Categories: CanadaLatest

Aquaculture steps up to save endangered salmon species

A decade-long project in New Brunswick is using adapted ocean aquaculture systems to raise wild salmon to adulthood and return them to rivers where returns had nearly disappeared.

By Fabian Dawson
SeaWestNews

A new peer-reviewed study has documented how a modified salmon aquaculture site in New Brunswick is helping revive one of Canada’s most endangered wild Atlantic salmon populations by rearing young fish at sea and returning them to spawn in their home river.

The study, led by Parks Canada biologist Corey N. Clarke and published in Fisheries Research, examined a decade of work at a Wild Salmon Marine Farm near Grand Manan Island. The site uses adapted sea pens to raise juvenile salmon sourced from Fundy National Park streams through the high-mortality ocean phase of their lifecycle.

“We document the first known marine aquaculture farm established and dedicated to rearing wild-origin Atlantic salmon for population restoration,” reported Clarke, the study’s lead author with Fundy National Park.

The project focuses on the Inner Bay of Fundy Atlantic salmon population, listed as endangered under Canada’s Species at Risk Act.

Historic returns dropped from roughly 40,000 adult salmon to fewer than 200, with adults nearly absent from some rivers.

Traditional hatchery releases failed to bring back returning adults. The new program changed strategy by releasing fully mature salmon back into the Upper Salmon River to spawn naturally.

“To our knowledge, this is the first published account documenting a marine aquaculture farm being established, adapted, and dedicated to rearing wild Atlantic salmon for population restoration purposes,” the study states.

From 2015 to 2024, the program released between 67 and 804 adult salmon each year into the river. Monitoring data show those fish are returning from the ocean on their own.

The study reports that between 2016 and 2024, 10 to 48 returning adults were detected each year. Returns had been “mostly absent” from 2000 to 2012.

“We detected released adults returning naturally in all subsequent years and some years in numbers unseen since this population collapsed in the mid-1980s, ” the authors wrote.

Returning salmon have been observed spawning, producing juveniles, and contributing marine nutrients that support river food webs. Juvenile migration events have occurred every year since adult releases began.

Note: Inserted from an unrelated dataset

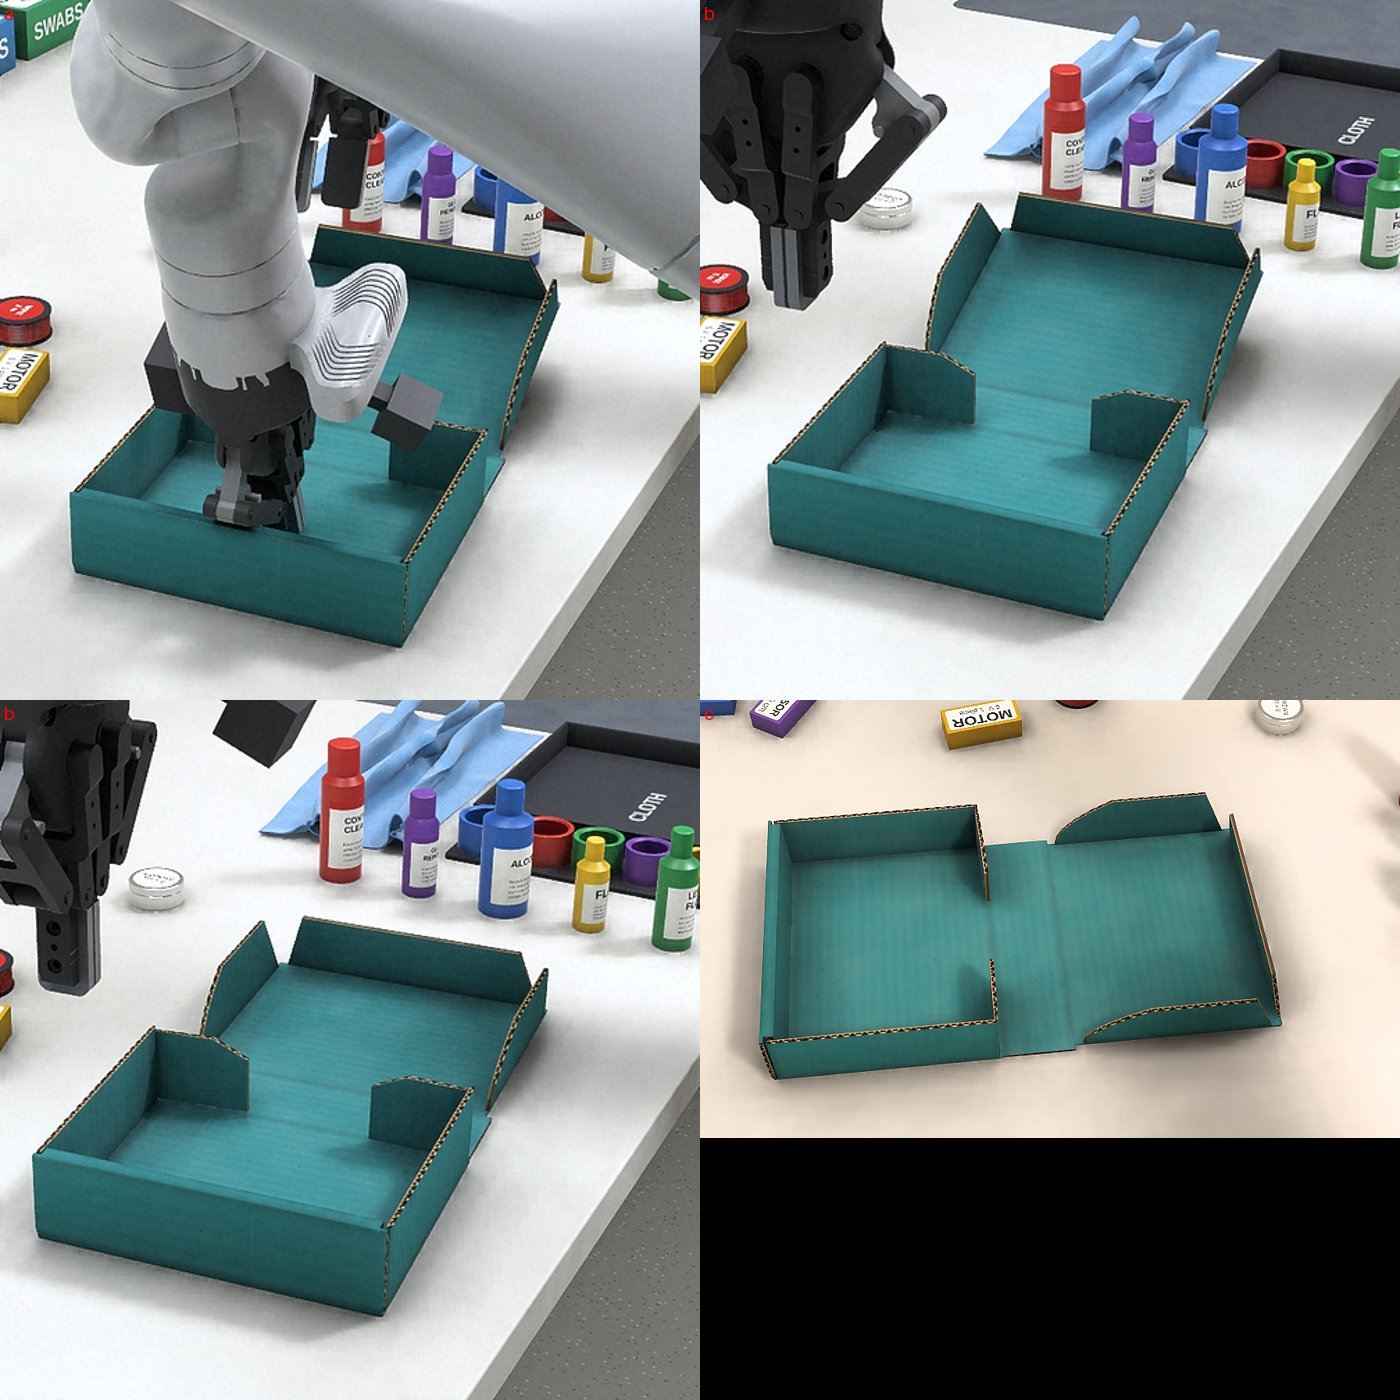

Co-authors John M. Whitelaw and John W. Robinson of Fundy National Park worked on monitoring and river assessments, while Matthew J. Ingersoll of Kelly Cove Salmon, based on Grand Manan Island, supported marine husbandry operations. The study notes that the marine facility operated under separate protocols from commercial salmon farms.

The authors emphasize that this approach is intended for populations where ocean survival failure prevents recovery, and where local genetic stocks can be preserved. The method combines aquaculture infrastructure with natural spawning in the river, meaning the next generation develops under natural conditions.

“This work provides a practical conservation tool for salmon populations where ocean-phase survival limits recovery,” the study concludes.

While the study is based in Eastern Canada, its findings are likely to draw interest in British Columbia, where several wild salmon populations are at risk and where the role of aquaculture in salmon recovery remains a central policy debate.

The authors do not argue that aquaculture replaces habitat restoration or climate measures but show that aquaculture technology can be adapted to support endangered wild stocks when marine survival is the limiting factor.